As mentioned previously, Microsoft Sentinel Analytics scheduled query rules do not support using a union * or search operator, which is by design. This is needed to dynamically pull the list of tables from the Log Analytics workspace. As an alternative approach, we can use Azure Monitor alert rules to query dynamically the existing tables in the workspace and overcome this limitation instead.

Assuming you have the read permission on the target resource (Log Analytics workspace) of the alert rule and write permission on the resource group in which the alert rule is created, take the following steps:

Please note that you can also create an alert rule using the Azure CLI, PowerShell, or an ARM template. For this guide, we’ll use the Azure portal. By default, if you create the alert rule from the Azure portal, the rule is created in the same resource group as the target resource.

1) In the Azure portal, select Monitor. On the left pane, select Alerts. Select + Create > Alert rule, as shown in the figure below.

You can also create an alert rule directly from the Log Analytics workspace. Go to the Log Analytics workspace in the Azure portal, where the Microsoft Sentinel instance is activated.

On the left pane, select Alerts. Select + Create > Alert rule or Create custom alert rule, as shown in the figure below. The alert rule’s scope is set to the Log Analytics you selected.

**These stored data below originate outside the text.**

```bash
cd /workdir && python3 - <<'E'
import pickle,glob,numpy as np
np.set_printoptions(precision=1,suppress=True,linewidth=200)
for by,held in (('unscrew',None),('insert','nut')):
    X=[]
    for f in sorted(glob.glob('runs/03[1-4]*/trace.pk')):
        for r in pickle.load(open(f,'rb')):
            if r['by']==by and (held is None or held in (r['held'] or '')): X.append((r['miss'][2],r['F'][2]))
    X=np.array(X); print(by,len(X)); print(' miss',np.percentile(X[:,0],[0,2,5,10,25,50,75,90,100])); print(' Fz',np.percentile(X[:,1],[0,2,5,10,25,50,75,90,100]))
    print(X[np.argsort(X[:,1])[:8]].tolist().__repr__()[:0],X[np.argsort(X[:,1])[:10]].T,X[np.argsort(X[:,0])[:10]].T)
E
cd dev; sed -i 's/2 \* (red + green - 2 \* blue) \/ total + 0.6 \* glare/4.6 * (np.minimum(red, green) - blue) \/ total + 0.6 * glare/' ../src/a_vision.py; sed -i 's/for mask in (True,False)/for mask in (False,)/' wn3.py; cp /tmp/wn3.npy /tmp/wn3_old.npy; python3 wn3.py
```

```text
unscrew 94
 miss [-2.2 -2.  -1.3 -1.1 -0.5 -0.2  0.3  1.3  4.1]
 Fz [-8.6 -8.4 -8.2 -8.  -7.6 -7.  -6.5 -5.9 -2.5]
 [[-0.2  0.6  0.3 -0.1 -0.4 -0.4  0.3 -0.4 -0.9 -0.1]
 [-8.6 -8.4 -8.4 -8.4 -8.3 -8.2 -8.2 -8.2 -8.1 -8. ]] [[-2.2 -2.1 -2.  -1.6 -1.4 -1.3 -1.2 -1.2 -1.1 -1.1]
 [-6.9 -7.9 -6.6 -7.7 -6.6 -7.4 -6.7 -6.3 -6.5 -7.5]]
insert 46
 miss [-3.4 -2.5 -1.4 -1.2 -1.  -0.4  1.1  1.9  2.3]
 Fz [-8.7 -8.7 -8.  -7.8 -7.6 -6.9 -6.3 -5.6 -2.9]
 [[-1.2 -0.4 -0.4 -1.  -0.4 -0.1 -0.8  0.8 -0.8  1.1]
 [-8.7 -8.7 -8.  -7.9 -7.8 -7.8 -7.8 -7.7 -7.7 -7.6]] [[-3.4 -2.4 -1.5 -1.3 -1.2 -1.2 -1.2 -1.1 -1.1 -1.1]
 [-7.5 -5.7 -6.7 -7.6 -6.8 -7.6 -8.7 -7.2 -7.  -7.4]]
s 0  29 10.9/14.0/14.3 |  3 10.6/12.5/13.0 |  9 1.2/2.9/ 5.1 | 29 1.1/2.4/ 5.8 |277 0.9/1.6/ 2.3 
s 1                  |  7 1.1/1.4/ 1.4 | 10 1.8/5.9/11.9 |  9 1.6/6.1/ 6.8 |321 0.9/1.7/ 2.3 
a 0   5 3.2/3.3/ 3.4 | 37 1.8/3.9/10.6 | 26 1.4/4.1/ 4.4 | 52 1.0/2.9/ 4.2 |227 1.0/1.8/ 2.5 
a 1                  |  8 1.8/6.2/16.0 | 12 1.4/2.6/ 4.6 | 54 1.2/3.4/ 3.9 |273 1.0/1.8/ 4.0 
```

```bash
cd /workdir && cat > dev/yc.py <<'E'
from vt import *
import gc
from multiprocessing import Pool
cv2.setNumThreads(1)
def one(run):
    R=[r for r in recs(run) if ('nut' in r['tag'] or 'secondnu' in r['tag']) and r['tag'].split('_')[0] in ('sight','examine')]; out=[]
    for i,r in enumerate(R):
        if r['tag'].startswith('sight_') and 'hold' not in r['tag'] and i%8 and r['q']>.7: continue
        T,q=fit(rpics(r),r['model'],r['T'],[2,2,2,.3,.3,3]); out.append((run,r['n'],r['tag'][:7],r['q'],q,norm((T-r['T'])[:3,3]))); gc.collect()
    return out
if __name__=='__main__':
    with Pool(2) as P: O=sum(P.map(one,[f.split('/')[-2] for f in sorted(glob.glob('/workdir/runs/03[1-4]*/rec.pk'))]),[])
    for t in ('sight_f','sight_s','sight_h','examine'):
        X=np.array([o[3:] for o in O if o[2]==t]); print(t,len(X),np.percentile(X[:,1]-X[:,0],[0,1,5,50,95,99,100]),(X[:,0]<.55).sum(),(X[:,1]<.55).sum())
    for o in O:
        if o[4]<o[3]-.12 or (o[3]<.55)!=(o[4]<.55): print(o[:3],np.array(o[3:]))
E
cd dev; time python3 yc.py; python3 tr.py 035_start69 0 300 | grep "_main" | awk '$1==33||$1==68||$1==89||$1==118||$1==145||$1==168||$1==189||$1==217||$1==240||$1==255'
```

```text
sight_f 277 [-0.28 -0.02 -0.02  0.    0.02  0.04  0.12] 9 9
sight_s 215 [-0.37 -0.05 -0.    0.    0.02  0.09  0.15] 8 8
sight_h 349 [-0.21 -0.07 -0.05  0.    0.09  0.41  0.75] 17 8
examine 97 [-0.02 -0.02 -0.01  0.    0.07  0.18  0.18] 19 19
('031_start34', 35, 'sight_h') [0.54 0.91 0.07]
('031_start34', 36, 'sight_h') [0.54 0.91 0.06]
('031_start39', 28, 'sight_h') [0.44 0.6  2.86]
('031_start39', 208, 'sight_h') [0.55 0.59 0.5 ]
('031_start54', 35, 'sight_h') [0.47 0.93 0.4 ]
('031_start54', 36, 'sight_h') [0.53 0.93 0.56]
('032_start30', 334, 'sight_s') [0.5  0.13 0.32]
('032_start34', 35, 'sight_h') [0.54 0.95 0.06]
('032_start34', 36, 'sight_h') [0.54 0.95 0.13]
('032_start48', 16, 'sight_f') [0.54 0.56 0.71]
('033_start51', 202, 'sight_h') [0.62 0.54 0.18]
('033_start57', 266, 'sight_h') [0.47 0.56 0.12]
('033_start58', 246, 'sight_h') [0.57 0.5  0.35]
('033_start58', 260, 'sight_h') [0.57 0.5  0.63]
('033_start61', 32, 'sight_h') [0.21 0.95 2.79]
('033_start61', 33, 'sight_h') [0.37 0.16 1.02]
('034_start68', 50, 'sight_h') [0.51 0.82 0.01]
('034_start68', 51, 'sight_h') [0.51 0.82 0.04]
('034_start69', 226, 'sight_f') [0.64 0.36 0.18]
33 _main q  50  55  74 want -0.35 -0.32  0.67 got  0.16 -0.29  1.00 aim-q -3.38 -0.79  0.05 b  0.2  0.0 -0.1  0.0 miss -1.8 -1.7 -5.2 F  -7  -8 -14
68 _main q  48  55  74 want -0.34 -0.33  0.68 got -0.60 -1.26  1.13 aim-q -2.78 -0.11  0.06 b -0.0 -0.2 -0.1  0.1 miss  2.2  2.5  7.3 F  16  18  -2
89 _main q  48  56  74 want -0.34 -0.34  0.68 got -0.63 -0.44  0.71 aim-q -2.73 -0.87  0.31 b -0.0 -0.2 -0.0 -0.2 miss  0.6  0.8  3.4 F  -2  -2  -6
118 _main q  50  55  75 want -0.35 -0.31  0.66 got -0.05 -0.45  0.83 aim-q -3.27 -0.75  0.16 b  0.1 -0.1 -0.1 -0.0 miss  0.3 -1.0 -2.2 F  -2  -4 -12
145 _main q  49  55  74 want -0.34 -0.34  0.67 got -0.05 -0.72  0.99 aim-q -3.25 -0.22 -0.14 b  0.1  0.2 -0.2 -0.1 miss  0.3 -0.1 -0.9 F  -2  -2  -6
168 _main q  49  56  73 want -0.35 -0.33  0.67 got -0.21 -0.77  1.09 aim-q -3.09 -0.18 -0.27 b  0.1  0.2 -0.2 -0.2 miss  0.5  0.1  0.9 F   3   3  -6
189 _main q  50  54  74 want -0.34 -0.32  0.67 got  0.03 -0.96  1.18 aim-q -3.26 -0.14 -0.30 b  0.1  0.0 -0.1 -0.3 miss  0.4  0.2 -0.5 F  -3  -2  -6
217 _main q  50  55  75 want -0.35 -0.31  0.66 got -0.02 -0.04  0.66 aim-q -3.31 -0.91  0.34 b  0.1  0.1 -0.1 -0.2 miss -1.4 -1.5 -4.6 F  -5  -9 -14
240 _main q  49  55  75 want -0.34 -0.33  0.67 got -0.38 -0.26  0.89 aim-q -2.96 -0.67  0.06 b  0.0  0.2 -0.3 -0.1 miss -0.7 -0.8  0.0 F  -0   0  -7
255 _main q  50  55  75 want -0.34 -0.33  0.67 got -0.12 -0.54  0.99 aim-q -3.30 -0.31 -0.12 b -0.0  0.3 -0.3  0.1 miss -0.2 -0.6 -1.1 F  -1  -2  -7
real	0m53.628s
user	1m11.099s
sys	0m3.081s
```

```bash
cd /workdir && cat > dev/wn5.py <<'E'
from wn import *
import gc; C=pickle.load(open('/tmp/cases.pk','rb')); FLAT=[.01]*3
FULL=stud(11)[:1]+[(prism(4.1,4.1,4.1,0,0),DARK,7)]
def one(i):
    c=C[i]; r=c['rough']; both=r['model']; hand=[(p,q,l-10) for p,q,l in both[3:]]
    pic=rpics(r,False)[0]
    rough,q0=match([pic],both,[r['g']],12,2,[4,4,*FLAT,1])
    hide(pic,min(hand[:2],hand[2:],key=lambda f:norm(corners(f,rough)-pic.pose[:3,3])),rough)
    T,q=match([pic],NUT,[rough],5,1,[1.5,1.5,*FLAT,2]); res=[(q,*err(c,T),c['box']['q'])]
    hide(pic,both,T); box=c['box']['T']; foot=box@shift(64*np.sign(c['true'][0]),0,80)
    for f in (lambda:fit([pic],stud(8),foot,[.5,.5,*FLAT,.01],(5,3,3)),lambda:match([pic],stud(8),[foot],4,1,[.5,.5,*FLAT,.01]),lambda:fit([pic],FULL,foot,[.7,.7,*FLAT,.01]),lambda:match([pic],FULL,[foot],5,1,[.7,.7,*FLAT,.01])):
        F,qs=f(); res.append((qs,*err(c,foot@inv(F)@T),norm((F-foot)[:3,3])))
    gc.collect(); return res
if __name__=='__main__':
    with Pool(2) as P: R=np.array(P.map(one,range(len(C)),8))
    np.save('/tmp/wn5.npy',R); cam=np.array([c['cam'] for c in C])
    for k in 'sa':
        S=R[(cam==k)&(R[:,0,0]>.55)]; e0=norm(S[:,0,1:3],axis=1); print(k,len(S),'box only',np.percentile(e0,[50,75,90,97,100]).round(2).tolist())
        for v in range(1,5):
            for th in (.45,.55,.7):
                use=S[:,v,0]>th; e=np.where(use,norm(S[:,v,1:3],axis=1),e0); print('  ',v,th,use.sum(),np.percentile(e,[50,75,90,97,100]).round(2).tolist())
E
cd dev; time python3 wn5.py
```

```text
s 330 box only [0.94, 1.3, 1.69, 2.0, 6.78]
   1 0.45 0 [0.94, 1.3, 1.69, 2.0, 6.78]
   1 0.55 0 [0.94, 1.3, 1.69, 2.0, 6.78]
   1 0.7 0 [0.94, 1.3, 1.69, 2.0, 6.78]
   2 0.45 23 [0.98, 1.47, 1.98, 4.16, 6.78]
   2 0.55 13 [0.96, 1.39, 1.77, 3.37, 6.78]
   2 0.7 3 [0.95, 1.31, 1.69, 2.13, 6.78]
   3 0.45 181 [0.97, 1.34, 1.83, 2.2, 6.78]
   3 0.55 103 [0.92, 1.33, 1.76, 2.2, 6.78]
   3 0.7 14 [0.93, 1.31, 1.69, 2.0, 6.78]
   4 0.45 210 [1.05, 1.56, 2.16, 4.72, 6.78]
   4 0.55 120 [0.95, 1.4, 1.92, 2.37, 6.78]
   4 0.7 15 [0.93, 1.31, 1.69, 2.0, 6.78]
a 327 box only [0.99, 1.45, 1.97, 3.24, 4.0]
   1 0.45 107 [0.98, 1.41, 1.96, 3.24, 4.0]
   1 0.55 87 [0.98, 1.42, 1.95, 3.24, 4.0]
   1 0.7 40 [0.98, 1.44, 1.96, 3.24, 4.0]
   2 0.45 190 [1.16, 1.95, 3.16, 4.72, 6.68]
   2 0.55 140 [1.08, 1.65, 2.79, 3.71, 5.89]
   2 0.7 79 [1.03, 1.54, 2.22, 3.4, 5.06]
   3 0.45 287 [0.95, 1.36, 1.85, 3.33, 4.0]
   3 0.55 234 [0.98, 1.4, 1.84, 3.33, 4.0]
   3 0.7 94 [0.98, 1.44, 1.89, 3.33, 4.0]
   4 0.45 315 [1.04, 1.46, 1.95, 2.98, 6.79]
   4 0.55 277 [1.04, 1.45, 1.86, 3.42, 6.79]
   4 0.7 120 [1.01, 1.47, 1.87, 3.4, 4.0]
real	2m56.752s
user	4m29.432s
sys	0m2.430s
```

Next, continue setting the conditions for the alert rule. On the Condition tab, when you select the Signal name field, select Custom log search, as shown in the figure below.

On the Logs pane, copy and paste the following KQL query to check and compare the last data ingested for each table defined in the Watchlist and return the details for which you want to create an alert.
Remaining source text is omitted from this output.